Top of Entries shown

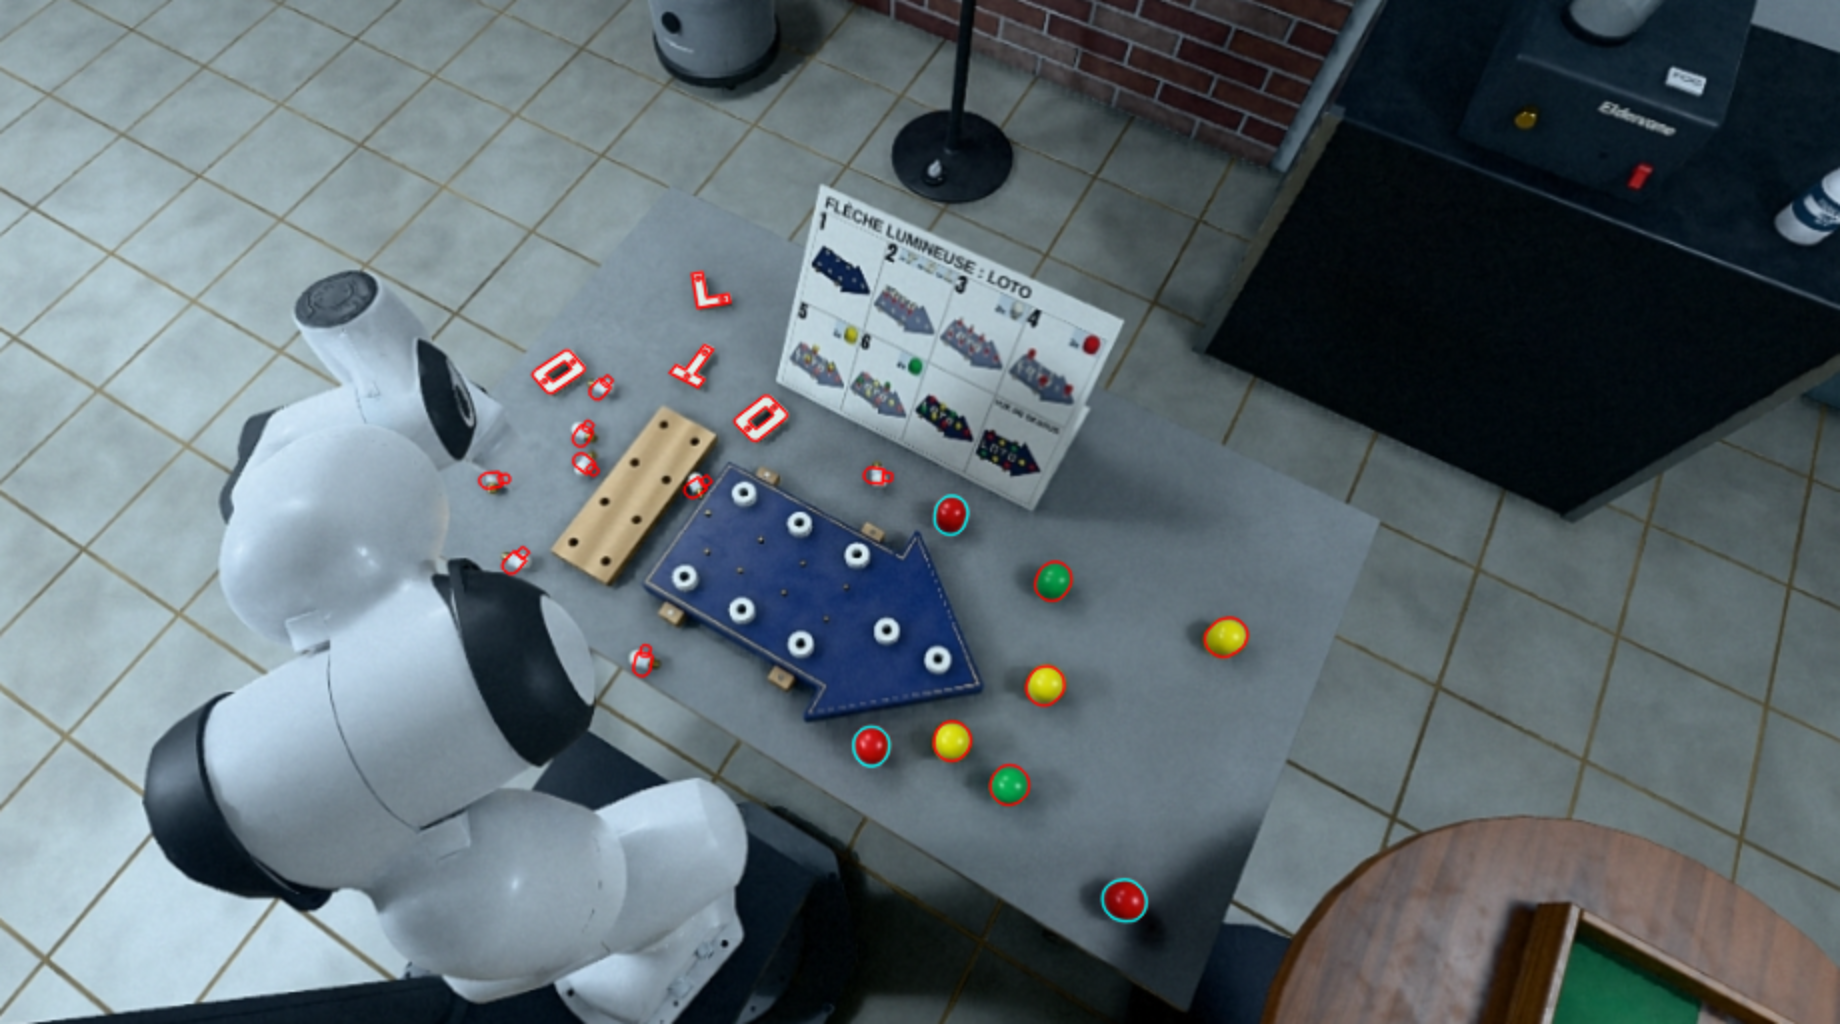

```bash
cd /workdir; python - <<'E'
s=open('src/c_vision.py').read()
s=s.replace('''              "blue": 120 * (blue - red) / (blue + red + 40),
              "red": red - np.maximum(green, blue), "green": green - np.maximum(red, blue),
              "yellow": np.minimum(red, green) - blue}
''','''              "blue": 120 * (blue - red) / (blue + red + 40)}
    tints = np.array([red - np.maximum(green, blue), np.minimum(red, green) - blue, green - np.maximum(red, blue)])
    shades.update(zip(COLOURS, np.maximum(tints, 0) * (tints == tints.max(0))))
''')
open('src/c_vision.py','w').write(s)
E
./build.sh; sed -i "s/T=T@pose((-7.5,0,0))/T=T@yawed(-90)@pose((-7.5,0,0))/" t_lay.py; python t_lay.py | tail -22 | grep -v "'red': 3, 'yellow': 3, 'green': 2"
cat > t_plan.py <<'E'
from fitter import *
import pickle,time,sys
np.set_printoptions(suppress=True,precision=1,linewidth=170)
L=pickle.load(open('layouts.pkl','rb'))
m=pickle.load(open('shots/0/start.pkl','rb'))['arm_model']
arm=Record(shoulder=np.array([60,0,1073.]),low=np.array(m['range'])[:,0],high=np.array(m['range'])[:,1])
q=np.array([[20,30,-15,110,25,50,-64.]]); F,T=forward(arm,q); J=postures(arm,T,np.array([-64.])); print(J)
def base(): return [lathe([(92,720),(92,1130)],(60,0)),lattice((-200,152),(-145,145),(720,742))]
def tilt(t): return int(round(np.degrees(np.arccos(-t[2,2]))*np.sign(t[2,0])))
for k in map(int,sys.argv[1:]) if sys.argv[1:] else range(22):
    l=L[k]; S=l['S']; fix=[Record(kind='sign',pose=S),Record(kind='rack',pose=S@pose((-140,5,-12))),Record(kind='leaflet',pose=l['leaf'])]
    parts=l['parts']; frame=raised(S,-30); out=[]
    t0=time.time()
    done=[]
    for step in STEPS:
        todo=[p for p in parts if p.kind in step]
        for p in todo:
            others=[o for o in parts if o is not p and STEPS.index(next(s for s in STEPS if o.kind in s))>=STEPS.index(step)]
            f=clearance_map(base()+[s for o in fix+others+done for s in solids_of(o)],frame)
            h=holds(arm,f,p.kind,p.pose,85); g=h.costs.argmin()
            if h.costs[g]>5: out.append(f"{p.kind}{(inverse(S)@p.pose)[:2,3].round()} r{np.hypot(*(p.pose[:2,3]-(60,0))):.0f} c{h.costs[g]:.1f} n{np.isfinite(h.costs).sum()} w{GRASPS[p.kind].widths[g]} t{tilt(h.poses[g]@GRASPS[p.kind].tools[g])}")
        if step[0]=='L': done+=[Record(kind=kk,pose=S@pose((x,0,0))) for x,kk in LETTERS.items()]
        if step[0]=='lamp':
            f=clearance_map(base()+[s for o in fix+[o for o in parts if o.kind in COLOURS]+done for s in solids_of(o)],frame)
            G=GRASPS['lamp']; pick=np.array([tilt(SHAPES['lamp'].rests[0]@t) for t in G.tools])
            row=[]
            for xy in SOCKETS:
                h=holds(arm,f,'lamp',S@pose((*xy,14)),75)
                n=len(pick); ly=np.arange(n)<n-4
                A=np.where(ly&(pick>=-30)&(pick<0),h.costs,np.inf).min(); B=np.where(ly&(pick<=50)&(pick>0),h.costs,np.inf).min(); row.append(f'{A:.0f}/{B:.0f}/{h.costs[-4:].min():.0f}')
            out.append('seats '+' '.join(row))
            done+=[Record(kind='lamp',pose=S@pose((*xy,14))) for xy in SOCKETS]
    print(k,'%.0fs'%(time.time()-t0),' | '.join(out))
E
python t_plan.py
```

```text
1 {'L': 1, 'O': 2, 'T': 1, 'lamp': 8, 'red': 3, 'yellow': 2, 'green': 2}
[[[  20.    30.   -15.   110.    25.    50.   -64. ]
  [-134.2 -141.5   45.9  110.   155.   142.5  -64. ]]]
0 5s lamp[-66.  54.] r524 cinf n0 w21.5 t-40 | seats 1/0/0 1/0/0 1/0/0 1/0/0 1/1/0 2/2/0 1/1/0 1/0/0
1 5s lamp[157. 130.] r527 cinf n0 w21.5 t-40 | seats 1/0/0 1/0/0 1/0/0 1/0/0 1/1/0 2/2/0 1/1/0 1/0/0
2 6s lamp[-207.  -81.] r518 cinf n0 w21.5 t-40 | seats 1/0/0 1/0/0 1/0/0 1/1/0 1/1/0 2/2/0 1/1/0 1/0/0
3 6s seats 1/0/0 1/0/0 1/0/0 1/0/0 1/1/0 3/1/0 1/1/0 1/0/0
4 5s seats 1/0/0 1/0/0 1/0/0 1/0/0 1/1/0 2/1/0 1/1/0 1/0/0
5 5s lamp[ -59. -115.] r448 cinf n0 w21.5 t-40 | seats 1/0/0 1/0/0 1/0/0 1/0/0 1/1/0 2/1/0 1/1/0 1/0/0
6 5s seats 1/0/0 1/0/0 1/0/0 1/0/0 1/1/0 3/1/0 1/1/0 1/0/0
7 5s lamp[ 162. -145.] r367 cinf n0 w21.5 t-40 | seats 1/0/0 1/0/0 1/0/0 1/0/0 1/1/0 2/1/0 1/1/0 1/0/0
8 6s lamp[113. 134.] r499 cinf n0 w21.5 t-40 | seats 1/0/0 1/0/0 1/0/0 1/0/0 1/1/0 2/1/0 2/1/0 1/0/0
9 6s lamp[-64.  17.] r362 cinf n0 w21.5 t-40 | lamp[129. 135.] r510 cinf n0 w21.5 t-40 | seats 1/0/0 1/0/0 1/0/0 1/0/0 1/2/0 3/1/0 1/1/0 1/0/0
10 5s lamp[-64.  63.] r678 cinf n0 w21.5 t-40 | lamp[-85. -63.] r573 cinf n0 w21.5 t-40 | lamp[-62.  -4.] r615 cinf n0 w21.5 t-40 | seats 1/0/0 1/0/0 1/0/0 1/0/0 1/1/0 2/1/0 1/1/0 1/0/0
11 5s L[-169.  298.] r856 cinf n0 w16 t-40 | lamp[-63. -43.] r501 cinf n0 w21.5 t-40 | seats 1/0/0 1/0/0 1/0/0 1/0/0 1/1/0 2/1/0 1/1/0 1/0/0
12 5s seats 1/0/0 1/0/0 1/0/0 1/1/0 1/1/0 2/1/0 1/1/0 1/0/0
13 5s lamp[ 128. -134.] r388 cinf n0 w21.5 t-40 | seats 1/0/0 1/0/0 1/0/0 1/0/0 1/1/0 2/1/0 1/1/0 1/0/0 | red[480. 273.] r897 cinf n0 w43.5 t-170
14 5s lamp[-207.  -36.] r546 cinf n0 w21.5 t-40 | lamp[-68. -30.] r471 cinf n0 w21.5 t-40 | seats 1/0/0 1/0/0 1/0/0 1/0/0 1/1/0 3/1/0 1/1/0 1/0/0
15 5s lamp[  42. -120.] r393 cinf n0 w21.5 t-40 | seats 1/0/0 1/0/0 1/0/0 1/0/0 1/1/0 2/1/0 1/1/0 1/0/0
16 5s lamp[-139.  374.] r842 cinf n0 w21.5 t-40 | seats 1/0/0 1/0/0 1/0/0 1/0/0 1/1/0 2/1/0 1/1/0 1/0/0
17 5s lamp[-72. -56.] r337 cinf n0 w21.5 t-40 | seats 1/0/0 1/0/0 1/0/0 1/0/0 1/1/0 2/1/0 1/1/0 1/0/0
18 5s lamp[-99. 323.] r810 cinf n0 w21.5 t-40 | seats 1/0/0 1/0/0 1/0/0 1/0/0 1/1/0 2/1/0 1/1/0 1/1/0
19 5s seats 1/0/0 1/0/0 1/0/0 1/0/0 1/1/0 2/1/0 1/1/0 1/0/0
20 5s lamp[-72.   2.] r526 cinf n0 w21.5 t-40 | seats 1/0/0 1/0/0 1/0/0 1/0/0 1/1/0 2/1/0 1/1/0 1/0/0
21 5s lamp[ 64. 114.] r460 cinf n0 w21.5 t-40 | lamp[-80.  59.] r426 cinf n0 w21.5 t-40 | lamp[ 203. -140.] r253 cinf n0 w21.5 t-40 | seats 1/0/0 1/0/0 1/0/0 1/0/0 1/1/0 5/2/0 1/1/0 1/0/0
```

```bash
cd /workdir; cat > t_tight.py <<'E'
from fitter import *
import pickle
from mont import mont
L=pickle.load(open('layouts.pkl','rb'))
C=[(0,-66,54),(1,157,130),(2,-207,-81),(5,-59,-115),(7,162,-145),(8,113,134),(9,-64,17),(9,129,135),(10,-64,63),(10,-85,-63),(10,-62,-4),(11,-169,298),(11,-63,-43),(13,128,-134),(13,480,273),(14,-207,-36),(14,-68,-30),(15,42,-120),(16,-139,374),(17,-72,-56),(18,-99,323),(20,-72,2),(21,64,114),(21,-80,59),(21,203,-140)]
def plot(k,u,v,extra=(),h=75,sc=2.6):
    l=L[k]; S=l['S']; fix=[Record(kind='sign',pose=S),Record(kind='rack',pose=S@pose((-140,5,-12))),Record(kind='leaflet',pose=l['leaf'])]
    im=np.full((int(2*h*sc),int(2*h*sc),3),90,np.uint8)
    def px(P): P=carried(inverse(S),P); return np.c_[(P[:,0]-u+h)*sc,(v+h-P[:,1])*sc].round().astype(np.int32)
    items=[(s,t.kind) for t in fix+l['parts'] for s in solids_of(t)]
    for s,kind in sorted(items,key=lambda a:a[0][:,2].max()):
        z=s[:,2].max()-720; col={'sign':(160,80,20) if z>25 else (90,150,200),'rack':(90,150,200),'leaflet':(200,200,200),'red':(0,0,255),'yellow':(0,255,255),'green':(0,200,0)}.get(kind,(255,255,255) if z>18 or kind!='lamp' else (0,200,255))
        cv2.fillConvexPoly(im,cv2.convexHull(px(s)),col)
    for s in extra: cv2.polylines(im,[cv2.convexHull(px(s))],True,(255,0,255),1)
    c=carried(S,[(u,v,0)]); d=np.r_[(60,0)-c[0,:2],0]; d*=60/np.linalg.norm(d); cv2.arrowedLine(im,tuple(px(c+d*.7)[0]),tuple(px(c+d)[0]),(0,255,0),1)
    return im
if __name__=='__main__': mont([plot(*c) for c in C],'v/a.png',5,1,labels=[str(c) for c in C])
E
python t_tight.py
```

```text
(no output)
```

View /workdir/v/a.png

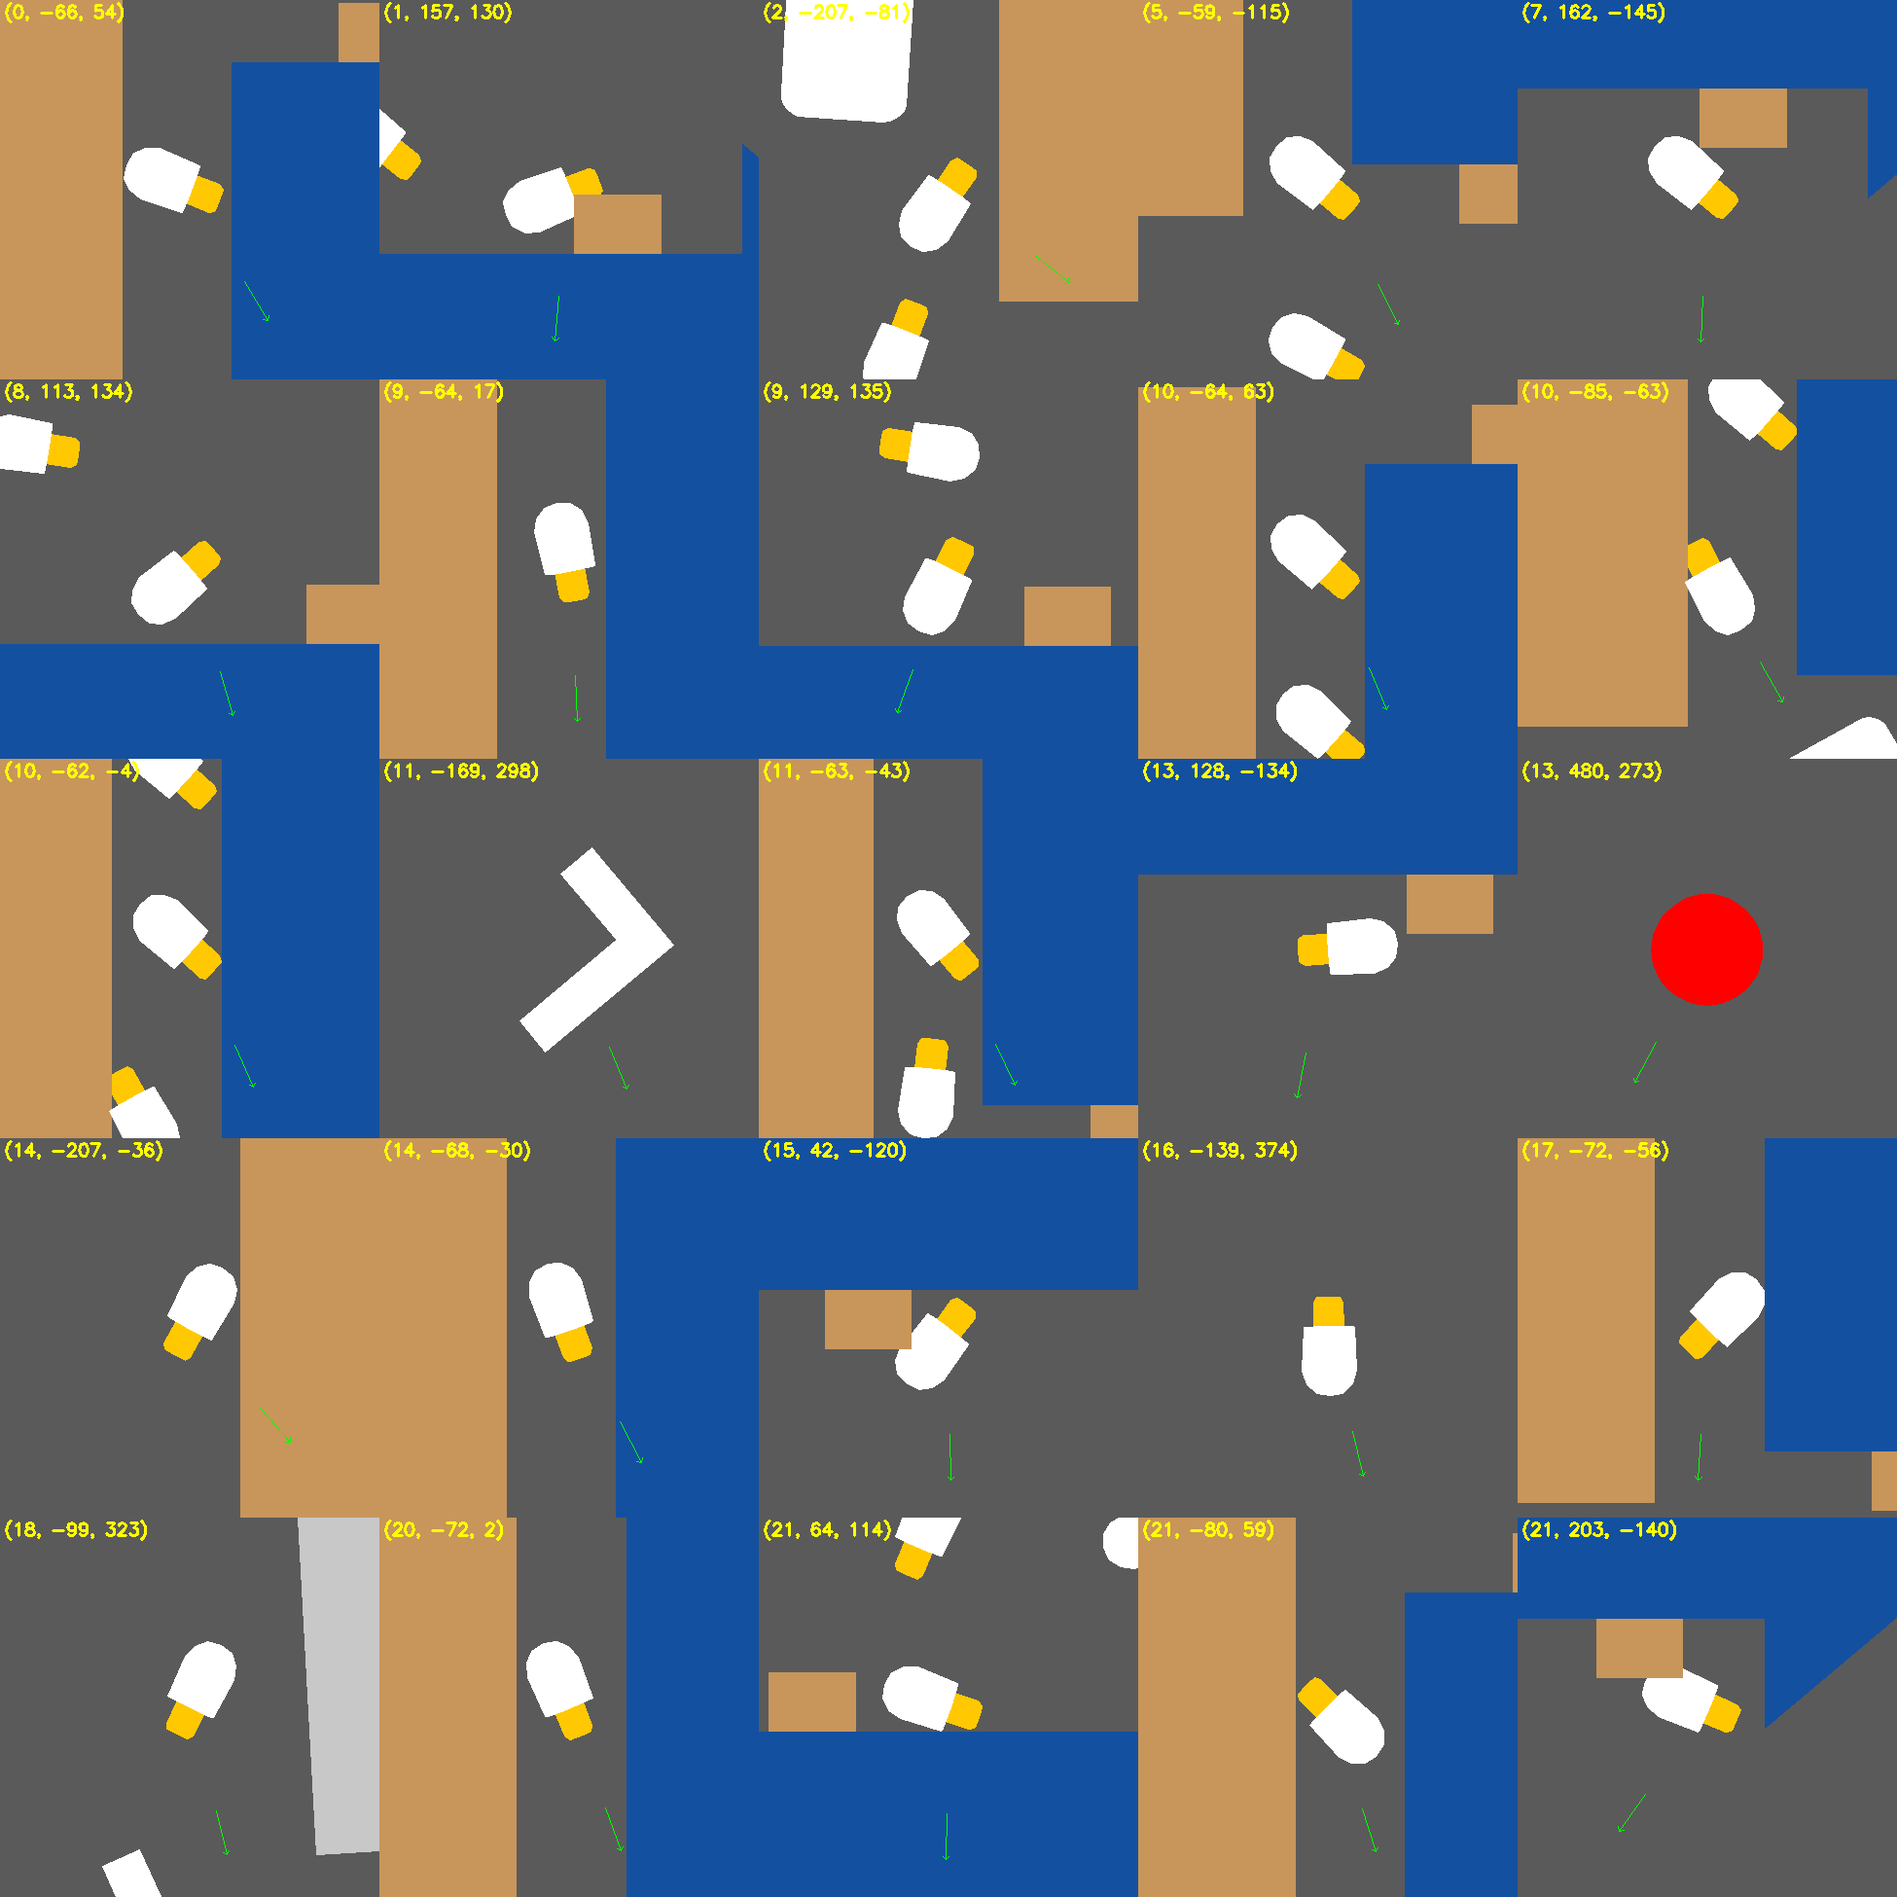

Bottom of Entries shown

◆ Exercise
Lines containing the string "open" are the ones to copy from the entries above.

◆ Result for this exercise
s=open('src/c_vision.py').read()
open('src/c_vision.py','w').write(s)
L=pickle.load(open('layouts.pkl','rb'))
m=pickle.load(open('shots/0/start.pkl','rb'))['arm_model']
L=pickle.load(open('layouts.pkl','rb'))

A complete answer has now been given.